Large-scale studies have shown that people who drink more than 30 grams of alcohol per day (about four drinks, regardless of alcohol type) have a higher risk of atrial fibrillation with lower alcohol metabolism and that each additional drink per day increases the risk of atrial fibrillation by 1 percent, regardless of alcohol metabolism. (Credit: Getty Images)
Large-scale studies have shown that people who drink more than 30 grams of alcohol per day (about four drinks, regardless of alcohol type) have a higher risk of atrial fibrillation with lower alcohol metabolism and that each additional drink per day increases the risk of atrial fibrillation by 1 percent, regardless of alcohol metabolism. (Credit: Getty Images)

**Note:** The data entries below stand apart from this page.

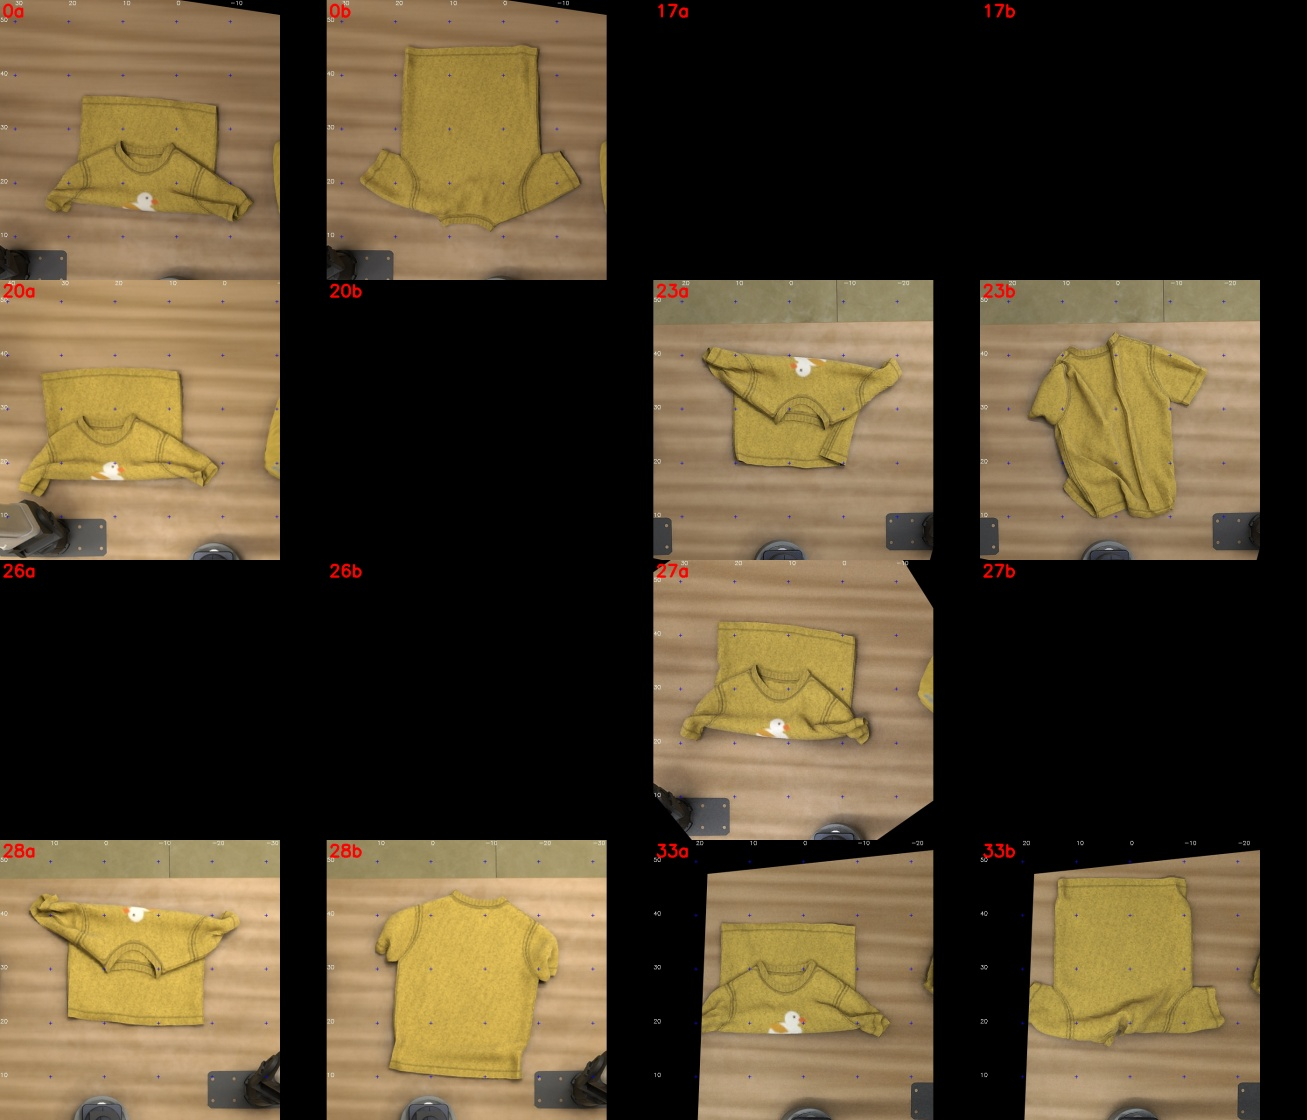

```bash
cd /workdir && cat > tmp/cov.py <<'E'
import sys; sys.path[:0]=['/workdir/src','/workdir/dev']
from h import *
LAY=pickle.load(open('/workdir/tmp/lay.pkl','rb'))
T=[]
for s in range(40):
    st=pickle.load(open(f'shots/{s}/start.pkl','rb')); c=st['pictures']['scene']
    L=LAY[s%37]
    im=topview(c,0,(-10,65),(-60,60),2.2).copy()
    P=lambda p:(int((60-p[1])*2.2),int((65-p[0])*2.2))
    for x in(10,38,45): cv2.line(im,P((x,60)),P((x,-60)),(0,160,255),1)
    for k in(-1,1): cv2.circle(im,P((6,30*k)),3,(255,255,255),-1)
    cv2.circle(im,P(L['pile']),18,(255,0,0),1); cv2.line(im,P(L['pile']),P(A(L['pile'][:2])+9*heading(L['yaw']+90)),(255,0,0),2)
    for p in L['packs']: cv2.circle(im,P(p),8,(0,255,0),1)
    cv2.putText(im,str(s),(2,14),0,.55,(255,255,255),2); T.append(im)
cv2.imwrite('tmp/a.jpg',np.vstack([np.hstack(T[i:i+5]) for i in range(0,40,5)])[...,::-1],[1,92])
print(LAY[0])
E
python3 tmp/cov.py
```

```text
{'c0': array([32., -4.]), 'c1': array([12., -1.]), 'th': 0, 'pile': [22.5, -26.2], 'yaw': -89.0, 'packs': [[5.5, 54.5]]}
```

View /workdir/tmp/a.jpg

People who drink more than 30 grams of alcohol per day (about four drinks, regardless of the type of alcohol) have a higher risk of atrial fibrillation (AF) in reverse proportion to their ability to metabolize alcohol.

Also, the risk of AF increases by 1 percent for every additional drink per day regardless of alcohol metabolizing capacity, a study has shown.

Professor Oh Se-il and clinical instructor Park Chan-soon of the Department of Cardiac Electrophysiology at Seoul National University Hospital (Courtesy of SNUH)
Professor Oh Se-il and clinical instructor Park Chan-soon of the Department of Cardiac Electrophysiology at Seoul National University Hospital (Courtesy of SNUH)

The Seoul National University Hospital (SNUH) said Thursday that a team of researchers, led by Dr. Oh Se-il, a professor of Cardiac Electrophysiology and clinical instructor Park Chan-soon, analyzed the risk of AF according to alcohol metabolism and average daily alcohol consumption in more than 40 people enrolled in the U.K. Biobank Cohort from 2006 to 2010.

AF is a type of arrhythmia in which the heart contracts irregularly and is a major risk factor for stroke, dementia, and heart failure. Its prevalence is increasing worldwide as the population ages. The main symptoms are palpitations, chest discomfort, and, in severe cases, dizziness and shortness of breath.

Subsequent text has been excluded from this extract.